On Tuesday night, Texas Sen. Ted Cruz came in third place in the Nevada caucus with 21.4% of the vote, behind businessman Donald Trump, who won a resounding 45.9%.
The third finish is disappointing after Cruz came in third-place only days earlier in the South Carolina primary, a state with large numbers of evangelical voters known for “picking presidents.”
In Nevada, Florida Sen. Marco Rubio came in second with 23.9% of the vote.
In the days before the Nevada primary, Cruz trailed Donald Trump by anywhere between 26 and 16 points, depending on the poll. But the race between Cruz and Rubio was narrower.
In his speech after the results were called, Cruz called on his fellow Republicans to unify around him as the candidate to defeat Trump, saying that he was the only one who can defeat Hillary Clinton in the fall.

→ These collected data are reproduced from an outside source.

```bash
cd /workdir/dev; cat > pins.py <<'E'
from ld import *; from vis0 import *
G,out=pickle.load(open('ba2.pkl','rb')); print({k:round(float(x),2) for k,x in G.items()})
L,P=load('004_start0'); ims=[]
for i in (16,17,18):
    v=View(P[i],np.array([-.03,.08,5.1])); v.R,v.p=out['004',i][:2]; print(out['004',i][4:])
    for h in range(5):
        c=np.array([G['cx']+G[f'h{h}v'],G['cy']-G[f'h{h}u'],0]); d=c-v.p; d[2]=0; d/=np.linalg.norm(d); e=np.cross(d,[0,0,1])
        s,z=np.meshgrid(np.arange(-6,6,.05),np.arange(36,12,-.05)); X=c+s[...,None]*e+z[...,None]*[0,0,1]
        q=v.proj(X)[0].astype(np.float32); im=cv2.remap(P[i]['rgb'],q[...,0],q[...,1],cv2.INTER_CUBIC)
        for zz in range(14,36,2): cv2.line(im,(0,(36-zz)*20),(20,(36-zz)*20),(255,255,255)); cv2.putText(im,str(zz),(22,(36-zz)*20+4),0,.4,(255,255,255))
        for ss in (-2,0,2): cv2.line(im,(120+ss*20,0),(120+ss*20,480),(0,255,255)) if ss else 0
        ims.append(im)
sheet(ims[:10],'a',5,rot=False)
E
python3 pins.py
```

Less than a week before the caucus, Cruz released a video targeting Nevada voters, particularly ranchers, who have concerns over government-owned land:
Federal land ownership was one of the major concerns of an armed militia who occupied a federal wildlife refuge building in Oregon earlier this year. And Nevada is home to rancher Cliven Bundy, who drew international attention by forcing an armed standoff in 2014 over the right to graze his cattle on the public land.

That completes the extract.